One should also consider non-pharmacological analgesic interventions. Acupuncture and behavioral interventions have been shown to help with pain syndromes. Radiation to the patient’s sternum and ribs may help with bone related pain, while a regional nerve block may help the neuropathic component. In addition radiopharmaceuticals such as samarium, can be considered in patients with pain secondary to diffuse bone metastases.

In very difficult cases, one may need to try and enhance the opiate’s analgesic effect. Drugs that antagonize the NMDA receptor, for example, have both direct analgesic effects or may reverse opiate tolerance, resulting in better pain management. The three drugs that are most commonly used are ketamine, methadone, and dextromethorphan. The use of these drugs should only be done with a pain or palliative care consultation.

While opiate unresponsive pain is not that common, it is very frustrating. Systematically approaching the problem will ensure that one develops the best treatment plan.

References:

1. Mercadante S, Portenoy RK. Opiate Poorly Responsive Cancer Pain Parts 1-3 Journal of Pain and Symptom Management 2001 Vol. 21 #1 page 144-150; Vol. 21 #2 page 255-264; Vol. 21(4) #3 page 338-354.
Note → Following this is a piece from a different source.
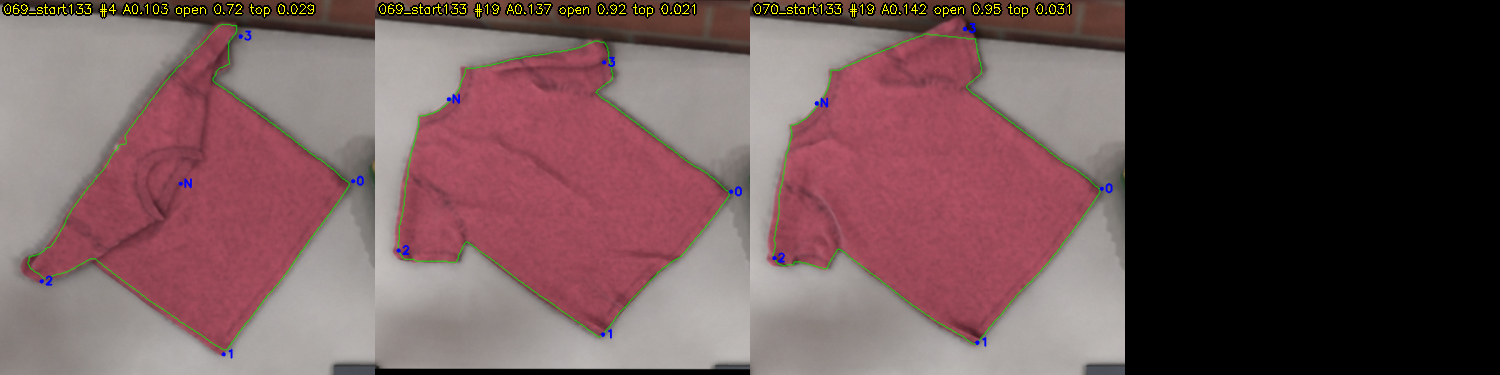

2. Smith, TJ, Staats, PS., Deer, T., et al. (2002). "Randomized clinical trial of an implantable drug delivery system compared with comprehensive medical management for refractory cancer pain: impact on pain, drug related toxicity, and survival." J Clin Oncol 20(19): 4040-9.

3. Fallon, M. (2008). "When morphine does not work." Support Care Cancer 2008: 16(7):771-5.

Acknowledgments: We appreciate input from David Weissman who helped us think through and provide part of the algorithm for this article.